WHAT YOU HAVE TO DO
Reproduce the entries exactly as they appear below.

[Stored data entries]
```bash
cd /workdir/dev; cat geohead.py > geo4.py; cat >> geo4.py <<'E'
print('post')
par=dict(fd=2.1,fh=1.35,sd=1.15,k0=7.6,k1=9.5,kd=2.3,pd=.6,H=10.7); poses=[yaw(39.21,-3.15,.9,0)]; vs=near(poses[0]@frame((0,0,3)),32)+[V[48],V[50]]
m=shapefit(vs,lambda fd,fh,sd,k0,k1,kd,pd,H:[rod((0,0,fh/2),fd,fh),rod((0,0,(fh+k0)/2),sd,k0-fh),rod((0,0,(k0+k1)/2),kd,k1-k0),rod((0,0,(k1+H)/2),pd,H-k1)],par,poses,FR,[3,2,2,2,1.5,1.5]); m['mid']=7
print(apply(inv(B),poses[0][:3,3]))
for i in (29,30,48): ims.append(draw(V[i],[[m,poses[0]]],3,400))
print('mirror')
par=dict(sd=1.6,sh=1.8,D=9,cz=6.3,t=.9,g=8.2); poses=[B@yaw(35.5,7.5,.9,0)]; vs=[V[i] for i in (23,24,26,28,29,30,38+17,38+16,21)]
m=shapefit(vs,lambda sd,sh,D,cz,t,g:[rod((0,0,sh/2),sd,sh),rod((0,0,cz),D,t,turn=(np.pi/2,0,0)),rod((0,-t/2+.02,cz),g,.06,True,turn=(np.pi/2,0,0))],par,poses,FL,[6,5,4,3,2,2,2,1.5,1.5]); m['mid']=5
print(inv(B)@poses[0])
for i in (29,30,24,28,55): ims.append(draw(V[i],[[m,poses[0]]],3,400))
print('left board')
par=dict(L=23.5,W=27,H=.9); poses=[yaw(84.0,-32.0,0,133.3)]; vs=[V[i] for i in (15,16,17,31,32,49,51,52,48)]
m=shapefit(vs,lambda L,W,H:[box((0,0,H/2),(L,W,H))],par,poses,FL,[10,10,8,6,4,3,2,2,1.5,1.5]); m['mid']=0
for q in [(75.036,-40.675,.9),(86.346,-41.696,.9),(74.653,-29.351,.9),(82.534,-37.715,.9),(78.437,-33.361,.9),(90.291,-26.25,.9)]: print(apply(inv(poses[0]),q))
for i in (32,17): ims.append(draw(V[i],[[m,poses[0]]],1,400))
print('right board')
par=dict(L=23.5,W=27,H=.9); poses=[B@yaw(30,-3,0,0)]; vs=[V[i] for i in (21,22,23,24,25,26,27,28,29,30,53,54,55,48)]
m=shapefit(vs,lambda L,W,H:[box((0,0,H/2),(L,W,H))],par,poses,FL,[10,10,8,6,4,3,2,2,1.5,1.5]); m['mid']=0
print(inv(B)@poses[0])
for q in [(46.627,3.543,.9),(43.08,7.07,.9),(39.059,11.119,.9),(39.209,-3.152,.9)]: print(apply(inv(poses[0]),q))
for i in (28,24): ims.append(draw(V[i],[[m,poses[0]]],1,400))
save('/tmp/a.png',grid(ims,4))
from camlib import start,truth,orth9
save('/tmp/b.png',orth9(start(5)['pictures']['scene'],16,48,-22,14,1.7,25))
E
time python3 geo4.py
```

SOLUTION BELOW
```bash
cd /workdir/dev; cat geohead.py > geo4.py; cat >> geo4.py <<'E'
print('post')
par=dict(fd=2.1,fh=1.35,sd=1.15,k0=7.6,k1=9.5,kd=2.3,pd=.6,H=10.7); poses=[yaw(39.21,-3.15,.9,0)]; vs=near(poses[0]@frame((0,0,3)),32)+[V[48],V[50]]
m=shapefit(vs,lambda fd,fh,sd,k0,k1,kd,pd,H:[rod((0,0,fh/2),fd,fh),rod((0,0,(fh+k0)/2),sd,k0-fh),rod((0,0,(k0+k1)/2),kd,k1-k0),rod((0,0,(k1+H)/2),pd,H-k1)],par,poses,FR,[3,2,2,2,1.5,1.5]); m['mid']=7
print(apply(inv(B),poses[0][:3,3]))
for i in (29,30,48): ims.append(draw(V[i],[[m,poses[0]]],3,400))
print('mirror')
par=dict(sd=1.6,sh=1.8,D=9,cz=6.3,t=.9,g=8.2); poses=[B@yaw(35.5,7.5,.9,0)]; vs=[V[i] for i in (23,24,26,28,29,30,38+17,38+16,21)]
m=shapefit(vs,lambda sd,sh,D,cz,t,g:[rod((0,0,sh/2),sd,sh),rod((0,0,cz),D,t,turn=(np.pi/2,0,0)),rod((0,-t/2+.02,cz),g,.06,True,turn=(np.pi/2,0,0))],par,poses,FL,[6,5,4,3,2,2,2,1.5,1.5]); m['mid']=5
print(inv(B)@poses[0])
for i in (29,30,24,28,55): ims.append(draw(V[i],[[m,poses[0]]],3,400))
print('left board')
par=dict(L=23.5,W=27,H=.9); poses=[yaw(84.0,-32.0,0,133.3)]; vs=[V[i] for i in (15,16,17,31,32,49,51,52,48)]
m=shapefit(vs,lambda L,W,H:[box((0,0,H/2),(L,W,H))],par,poses,FL,[10,10,8,6,4,3,2,2,1.5,1.5]); m['mid']=0
for q in [(75.036,-40.675,.9),(86.346,-41.696,.9),(74.653,-29.351,.9),(82.534,-37.715,.9),(78.437,-33.361,.9),(90.291,-26.25,.9)]: print(apply(inv(poses[0]),q))
for i in (32,17): ims.append(draw(V[i],[[m,poses[0]]],1,400))
print('right board')
par=dict(L=23.5,W=27,H=.9); poses=[B@yaw(30,-3,0,0)]; vs=[V[i] for i in (21,22,23,24,25,26,27,28,29,30,53,54,55,48)]
m=shapefit(vs,lambda L,W,H:[box((0,0,H/2),(L,W,H))],par,poses,FL,[10,10,8,6,4,3,2,2,1.5,1.5]); m['mid']=0
print(inv(B)@poses[0])
for q in [(46.627,3.543,.9),(43.08,7.07,.9),(39.059,11.119,.9),(39.209,-3.152,.9)]: print(apply(inv(poses[0]),q))
for i in (28,24): ims.append(draw(V[i],[[m,poses[0]]],1,400))
save('/tmp/a.png',grid(ims,4))
from camlib import start,truth,orth9
save('/tmp/b.png',orth9(start(5)['pictures']['scene'],16,48,-22,14,1.7,25))
E
time python3 geo4.py
```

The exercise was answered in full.